April 1, 1999
Doctors who need a new pair of scrubs, administrative secretaries looking for copier paper and research scientists requiring more petri dishes can view the medical center's stock of such items without leaving their desks.
The Department of Material Management has recently placed much of its inventory online, creating a virtual Tulane medical storeroom. "We try to offer the most convenience to Tulane employees," says Dan Sintich, director of the department. The address of the virtual storeroom is http://www.matmgmt.tulane.edu/ welcomestoreroom.htm.

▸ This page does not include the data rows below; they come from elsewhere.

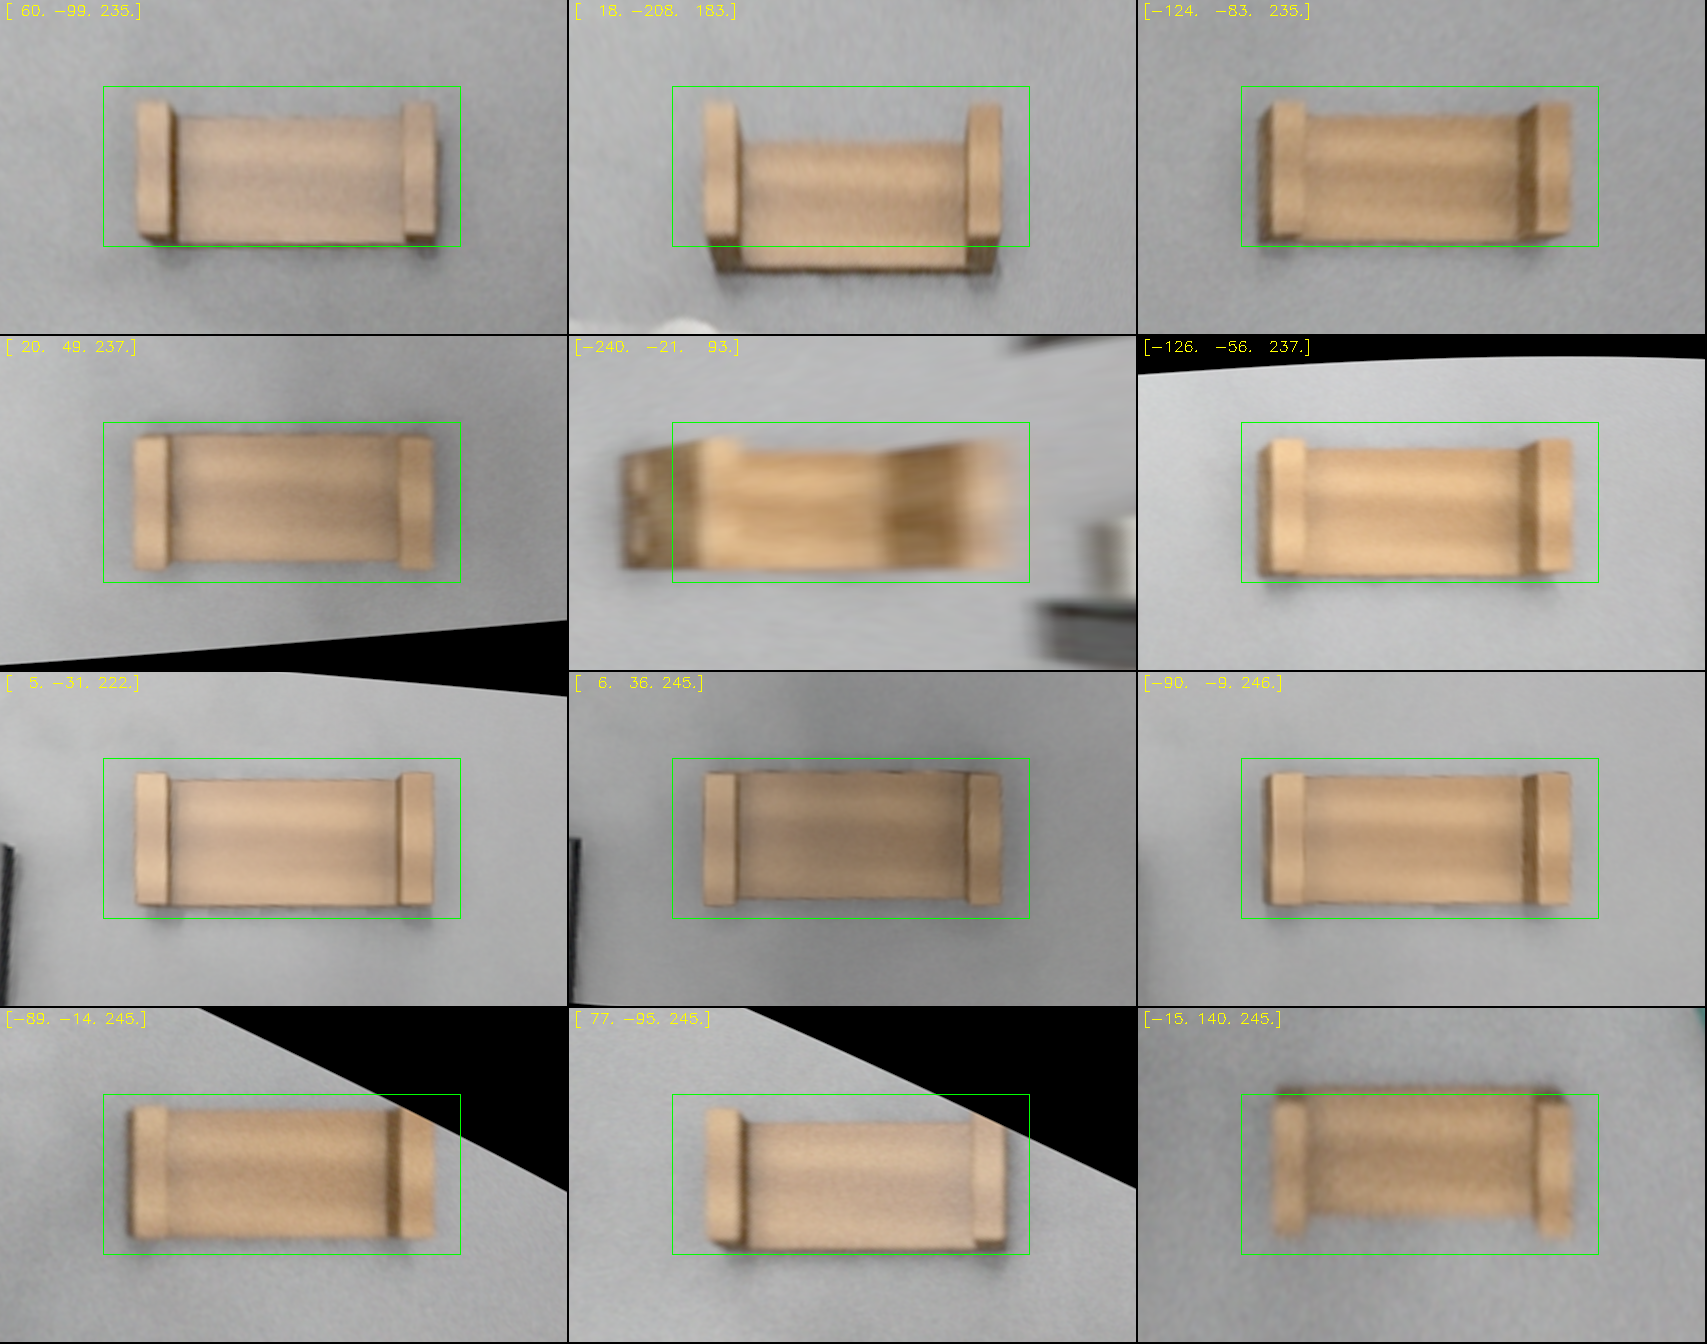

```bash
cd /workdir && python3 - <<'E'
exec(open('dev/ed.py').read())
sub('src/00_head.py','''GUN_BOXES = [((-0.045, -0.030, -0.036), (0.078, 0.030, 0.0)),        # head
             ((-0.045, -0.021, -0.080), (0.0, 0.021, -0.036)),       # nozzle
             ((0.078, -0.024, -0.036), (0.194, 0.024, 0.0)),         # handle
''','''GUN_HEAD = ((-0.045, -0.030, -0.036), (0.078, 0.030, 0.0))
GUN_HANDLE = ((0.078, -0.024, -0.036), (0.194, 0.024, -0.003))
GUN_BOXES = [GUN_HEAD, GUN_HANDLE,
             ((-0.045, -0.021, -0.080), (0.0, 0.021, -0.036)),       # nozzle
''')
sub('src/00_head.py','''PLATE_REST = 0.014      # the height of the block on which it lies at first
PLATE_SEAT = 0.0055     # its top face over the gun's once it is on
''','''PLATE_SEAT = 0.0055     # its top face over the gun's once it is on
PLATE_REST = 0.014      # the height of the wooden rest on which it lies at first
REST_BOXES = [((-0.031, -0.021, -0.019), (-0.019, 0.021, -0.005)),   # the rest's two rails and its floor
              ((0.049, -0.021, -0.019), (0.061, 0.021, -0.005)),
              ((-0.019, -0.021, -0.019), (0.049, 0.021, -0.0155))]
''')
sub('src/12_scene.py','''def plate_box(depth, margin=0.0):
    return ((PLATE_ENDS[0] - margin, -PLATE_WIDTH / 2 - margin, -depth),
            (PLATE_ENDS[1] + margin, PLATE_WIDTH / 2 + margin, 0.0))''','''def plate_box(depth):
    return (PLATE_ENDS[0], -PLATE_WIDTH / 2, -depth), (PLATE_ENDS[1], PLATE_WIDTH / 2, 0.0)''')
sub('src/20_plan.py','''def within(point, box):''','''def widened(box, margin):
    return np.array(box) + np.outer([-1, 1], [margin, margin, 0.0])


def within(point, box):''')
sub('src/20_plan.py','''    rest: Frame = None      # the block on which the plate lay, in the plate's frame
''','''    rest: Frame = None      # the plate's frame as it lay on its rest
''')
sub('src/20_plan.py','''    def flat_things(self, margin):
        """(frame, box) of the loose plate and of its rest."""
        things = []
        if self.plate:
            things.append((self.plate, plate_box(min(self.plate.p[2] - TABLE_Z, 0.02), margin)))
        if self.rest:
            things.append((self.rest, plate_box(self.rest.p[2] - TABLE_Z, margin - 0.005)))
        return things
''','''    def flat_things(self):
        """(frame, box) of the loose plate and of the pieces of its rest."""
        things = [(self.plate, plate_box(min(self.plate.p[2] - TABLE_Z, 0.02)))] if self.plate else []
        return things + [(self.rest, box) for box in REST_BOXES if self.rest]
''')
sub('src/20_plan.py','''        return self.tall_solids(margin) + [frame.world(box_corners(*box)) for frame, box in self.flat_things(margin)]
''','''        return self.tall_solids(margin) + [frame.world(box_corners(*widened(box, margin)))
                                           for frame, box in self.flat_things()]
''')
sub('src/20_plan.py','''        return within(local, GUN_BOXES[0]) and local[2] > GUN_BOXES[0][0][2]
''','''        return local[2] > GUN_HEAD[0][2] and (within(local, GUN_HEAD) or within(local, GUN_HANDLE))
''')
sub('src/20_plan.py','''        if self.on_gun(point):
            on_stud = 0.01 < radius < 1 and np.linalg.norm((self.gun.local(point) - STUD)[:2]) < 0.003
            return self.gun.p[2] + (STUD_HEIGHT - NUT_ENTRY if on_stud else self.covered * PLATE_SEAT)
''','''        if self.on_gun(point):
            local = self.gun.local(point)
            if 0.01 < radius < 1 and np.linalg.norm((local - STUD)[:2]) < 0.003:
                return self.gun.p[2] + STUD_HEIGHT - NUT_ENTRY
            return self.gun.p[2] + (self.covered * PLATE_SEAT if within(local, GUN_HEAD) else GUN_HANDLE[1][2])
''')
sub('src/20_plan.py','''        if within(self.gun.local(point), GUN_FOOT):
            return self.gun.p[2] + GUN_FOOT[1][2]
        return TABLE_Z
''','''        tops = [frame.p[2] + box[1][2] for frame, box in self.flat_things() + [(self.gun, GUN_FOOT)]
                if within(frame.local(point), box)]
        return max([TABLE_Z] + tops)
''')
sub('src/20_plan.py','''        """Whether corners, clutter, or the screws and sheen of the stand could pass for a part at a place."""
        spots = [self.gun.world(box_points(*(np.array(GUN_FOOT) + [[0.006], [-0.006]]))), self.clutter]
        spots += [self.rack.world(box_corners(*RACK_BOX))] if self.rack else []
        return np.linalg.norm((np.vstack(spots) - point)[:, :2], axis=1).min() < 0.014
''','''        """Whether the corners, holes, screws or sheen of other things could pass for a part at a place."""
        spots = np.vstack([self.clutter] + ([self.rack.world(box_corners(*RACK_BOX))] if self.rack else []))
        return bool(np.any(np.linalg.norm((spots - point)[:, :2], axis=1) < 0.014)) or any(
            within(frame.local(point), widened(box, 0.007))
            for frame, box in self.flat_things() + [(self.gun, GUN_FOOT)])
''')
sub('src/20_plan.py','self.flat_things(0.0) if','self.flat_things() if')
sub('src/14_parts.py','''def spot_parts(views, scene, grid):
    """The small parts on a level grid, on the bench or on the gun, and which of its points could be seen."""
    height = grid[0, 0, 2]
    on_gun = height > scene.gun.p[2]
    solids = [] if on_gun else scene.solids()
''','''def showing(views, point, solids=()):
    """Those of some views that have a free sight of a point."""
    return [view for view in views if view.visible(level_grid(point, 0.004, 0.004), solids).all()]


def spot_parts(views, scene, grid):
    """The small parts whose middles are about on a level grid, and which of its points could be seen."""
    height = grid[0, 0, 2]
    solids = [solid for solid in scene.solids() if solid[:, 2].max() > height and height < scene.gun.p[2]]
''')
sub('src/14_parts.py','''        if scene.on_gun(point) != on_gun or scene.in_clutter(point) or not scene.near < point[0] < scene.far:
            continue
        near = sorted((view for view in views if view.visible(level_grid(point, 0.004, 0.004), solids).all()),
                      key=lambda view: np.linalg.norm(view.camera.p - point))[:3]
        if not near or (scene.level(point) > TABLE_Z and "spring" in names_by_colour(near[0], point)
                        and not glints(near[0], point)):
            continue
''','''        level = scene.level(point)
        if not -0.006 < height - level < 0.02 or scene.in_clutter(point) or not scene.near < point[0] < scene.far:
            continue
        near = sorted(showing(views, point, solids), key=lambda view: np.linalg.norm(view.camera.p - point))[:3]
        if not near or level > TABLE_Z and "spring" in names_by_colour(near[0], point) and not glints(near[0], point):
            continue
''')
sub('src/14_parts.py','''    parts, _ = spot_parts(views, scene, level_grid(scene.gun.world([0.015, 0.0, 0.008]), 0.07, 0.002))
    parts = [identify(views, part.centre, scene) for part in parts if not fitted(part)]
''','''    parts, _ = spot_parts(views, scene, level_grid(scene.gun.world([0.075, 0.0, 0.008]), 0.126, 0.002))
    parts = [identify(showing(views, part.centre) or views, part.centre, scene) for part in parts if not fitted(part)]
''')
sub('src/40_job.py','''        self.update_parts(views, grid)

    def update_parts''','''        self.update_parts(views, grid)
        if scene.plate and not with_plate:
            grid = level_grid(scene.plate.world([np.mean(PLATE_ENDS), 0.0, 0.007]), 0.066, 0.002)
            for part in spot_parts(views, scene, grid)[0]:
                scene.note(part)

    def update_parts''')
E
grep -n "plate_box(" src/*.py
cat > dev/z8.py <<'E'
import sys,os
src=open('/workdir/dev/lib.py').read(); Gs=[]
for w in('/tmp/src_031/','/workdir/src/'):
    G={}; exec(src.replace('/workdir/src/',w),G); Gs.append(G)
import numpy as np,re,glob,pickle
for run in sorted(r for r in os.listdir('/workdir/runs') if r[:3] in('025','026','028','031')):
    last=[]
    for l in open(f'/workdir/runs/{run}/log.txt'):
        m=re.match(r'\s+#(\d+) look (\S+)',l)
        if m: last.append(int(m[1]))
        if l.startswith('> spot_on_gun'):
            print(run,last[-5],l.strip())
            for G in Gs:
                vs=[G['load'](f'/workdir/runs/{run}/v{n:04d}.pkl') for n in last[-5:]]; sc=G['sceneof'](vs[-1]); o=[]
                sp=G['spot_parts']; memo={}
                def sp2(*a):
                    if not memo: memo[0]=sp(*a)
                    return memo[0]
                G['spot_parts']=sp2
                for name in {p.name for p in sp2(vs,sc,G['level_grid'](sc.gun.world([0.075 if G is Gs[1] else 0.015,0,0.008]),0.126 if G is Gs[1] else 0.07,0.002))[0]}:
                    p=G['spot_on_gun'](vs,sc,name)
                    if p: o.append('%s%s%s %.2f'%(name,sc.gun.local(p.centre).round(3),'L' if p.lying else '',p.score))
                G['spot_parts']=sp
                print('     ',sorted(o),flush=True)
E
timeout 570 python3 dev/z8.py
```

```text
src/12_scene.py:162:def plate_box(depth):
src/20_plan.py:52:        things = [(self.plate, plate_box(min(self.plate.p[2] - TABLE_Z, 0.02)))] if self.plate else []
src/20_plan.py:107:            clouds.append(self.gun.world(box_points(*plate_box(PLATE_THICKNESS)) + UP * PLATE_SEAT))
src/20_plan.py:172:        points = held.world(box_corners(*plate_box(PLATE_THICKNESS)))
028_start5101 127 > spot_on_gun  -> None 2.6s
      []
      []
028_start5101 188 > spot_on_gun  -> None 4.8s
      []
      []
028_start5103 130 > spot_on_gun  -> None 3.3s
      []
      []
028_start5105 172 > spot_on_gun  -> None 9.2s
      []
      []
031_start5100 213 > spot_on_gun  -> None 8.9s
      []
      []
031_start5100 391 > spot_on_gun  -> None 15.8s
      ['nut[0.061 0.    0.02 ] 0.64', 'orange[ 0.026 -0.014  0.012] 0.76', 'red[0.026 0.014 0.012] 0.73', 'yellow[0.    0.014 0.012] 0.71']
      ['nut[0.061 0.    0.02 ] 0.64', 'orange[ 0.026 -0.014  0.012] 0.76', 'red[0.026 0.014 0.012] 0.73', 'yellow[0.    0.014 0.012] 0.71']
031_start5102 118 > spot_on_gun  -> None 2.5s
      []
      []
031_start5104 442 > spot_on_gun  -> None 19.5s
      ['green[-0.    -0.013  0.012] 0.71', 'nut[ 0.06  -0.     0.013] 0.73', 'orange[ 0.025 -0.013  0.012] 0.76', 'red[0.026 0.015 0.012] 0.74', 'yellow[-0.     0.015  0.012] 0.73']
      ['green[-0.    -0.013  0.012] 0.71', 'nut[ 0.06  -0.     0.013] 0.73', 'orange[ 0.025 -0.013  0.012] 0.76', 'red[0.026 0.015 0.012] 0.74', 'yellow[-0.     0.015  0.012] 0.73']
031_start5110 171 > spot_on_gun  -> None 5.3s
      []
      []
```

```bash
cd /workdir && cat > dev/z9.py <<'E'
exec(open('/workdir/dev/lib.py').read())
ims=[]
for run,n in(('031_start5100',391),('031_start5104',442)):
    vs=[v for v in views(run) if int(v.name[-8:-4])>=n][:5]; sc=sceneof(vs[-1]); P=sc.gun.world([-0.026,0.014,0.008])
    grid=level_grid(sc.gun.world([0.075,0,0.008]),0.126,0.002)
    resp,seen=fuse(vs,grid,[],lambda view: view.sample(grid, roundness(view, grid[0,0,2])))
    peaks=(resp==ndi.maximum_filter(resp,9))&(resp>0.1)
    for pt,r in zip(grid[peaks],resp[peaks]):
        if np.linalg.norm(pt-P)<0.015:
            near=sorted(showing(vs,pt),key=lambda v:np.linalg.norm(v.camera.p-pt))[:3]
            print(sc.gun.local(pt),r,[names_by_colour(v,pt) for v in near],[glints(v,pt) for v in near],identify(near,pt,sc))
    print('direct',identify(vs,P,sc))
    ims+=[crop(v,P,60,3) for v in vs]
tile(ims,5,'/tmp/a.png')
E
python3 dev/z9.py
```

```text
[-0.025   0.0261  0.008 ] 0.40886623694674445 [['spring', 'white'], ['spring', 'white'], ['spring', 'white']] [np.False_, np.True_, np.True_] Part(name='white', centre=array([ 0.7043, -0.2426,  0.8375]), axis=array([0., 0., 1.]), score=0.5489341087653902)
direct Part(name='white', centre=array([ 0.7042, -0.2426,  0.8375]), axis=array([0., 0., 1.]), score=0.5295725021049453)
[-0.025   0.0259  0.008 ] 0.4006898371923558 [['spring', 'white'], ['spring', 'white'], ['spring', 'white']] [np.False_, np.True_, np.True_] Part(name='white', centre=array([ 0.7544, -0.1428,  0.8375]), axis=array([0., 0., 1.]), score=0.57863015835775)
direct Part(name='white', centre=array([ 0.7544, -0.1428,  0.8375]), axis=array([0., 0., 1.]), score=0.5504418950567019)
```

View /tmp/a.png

Once inside, shoppers can view items ranging from iMac computers to 10-milliliter pipettes. Employees from both campuses can browse the storeroom and collect a virtual shopping cart full of items and generate a printed sheet to accompany the IT (interdepartmental transfer) forms required to complete the purchase. Plans to automate the process completely, without generating the paper forms, are in the works, Sintich says.
Employees can also purchase items for personal use through the site, but must pay sales tax. The Web-based storeroom is just one of the programs that the materials management department has developed to serve Tulane employees, Sintich says. This type of benefit is part of the service-oriented mission of the department, he adds.
"When we deal with vendors, we work every angle we can to get the best deal for Tulane," he says. To get the best deal, the department centralizes services such as spring water delivery, beeper purchases and overnight shipping to capitalize on the volume of business the medical center generates. Buyers in the department then negotiate prices with vendors based on this volume.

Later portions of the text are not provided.